519 F. App'x 673
11th Cir.2013Background
- Gregory Smith, a federal prisoner, appealed sua sponte dismissal of his Bivens action for failure to state a claim under 28 U.S.C. §1915(e)(2)(B)(ii).
- Smith alleged BOP Program Statement 5800.11(15)(c) creates a liberty interest requiring officials to take steps to ensure accuracy of challenged information.
- He claimed officials deprived him of the liberty interest by not taking reasonable steps before using inaccurate information against him.
- The district court held that the deprivation did not amount to an atypical and significant hardship under Sandin v. Conner and dismissed the claim.

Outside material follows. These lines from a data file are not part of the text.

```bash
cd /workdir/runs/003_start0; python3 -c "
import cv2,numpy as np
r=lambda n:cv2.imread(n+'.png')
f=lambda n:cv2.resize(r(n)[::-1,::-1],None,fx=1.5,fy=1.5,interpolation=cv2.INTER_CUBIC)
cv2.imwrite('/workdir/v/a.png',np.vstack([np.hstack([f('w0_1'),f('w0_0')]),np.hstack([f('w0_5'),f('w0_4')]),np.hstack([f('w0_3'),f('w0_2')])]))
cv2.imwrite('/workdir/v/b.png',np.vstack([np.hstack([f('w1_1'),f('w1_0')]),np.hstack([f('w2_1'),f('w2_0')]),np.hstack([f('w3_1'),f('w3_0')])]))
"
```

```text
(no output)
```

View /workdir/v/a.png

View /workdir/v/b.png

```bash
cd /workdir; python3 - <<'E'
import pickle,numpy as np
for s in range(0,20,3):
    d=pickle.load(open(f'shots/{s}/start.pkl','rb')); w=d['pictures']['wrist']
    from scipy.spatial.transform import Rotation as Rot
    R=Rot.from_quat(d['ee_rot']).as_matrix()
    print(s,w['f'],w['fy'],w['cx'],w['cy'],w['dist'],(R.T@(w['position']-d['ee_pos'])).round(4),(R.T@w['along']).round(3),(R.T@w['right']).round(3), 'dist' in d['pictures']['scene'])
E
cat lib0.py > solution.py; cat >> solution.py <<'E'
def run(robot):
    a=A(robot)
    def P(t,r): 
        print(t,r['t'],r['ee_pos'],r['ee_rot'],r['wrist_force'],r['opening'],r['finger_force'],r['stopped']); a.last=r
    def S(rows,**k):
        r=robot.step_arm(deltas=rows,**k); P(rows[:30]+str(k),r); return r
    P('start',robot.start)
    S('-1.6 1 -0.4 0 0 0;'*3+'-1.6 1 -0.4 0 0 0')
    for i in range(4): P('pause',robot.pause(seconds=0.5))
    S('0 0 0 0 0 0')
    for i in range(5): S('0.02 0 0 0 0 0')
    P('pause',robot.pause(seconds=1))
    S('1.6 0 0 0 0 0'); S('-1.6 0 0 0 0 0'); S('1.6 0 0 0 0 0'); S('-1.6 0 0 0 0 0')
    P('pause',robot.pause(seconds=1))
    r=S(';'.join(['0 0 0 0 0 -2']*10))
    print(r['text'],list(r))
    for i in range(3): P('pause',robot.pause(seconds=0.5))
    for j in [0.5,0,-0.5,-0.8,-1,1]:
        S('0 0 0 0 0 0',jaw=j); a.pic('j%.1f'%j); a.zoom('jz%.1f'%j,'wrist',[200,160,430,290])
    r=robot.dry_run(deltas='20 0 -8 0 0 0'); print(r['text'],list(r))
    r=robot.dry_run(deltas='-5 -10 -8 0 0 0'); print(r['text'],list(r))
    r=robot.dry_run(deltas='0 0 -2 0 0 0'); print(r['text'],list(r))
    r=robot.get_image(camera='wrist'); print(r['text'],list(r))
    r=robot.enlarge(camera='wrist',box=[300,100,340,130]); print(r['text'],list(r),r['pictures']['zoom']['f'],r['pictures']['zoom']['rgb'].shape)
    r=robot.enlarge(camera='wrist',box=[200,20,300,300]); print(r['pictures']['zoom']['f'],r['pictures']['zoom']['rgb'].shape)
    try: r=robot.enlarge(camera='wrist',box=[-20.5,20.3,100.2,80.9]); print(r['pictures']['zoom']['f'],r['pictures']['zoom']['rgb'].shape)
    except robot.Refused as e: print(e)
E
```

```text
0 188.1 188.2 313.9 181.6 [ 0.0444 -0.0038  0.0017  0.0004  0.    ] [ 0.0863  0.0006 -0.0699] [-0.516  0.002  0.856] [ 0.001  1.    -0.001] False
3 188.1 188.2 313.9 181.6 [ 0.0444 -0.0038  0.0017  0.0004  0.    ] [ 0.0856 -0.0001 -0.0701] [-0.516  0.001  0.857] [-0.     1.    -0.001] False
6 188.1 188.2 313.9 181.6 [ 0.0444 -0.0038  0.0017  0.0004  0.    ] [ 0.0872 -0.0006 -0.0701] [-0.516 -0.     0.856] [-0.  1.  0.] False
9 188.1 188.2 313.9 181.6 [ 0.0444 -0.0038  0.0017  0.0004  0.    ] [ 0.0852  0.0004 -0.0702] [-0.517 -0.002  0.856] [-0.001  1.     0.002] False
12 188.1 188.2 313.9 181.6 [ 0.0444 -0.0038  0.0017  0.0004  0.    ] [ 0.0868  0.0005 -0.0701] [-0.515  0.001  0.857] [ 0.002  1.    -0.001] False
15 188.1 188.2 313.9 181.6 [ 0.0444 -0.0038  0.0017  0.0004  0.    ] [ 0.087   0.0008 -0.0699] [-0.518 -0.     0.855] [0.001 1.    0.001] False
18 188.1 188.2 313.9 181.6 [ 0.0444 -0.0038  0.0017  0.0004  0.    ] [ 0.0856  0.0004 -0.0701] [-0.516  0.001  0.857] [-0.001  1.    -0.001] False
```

- The appellate court affirmed the district court’s dismissal; oral argument was unnecessary for the affirmance and counsel was denied as moot.
Issues
| Issue | Plaintiff's Argument | Defendant's Argument | Held |
|---|---|---|---|
| Whether Smith states a cognizable liberty interest under Bivens. | Smith asserts 5800.11(15)(c) creates a liberty interest requiring accuracy. | Defendants contend the policy does not create a cognizable due-process liberty interest. | No; the deprivation does not constitute an atypical, significant hardship. |
| Whether denial of placement in a less-secure facility constitutes a due-process violation. | The failure to correct information caused placement denial. | Such denial lacks substantial hardship beyond ordinary prison life. | Denied; not an atypical hardship under Sandin. |
Key Cases Cited
- Sandin v. Conner, 515 U.S. 472 (U.S. 1995) (establishes atypical and significant hardship standard for due-process claims in prison)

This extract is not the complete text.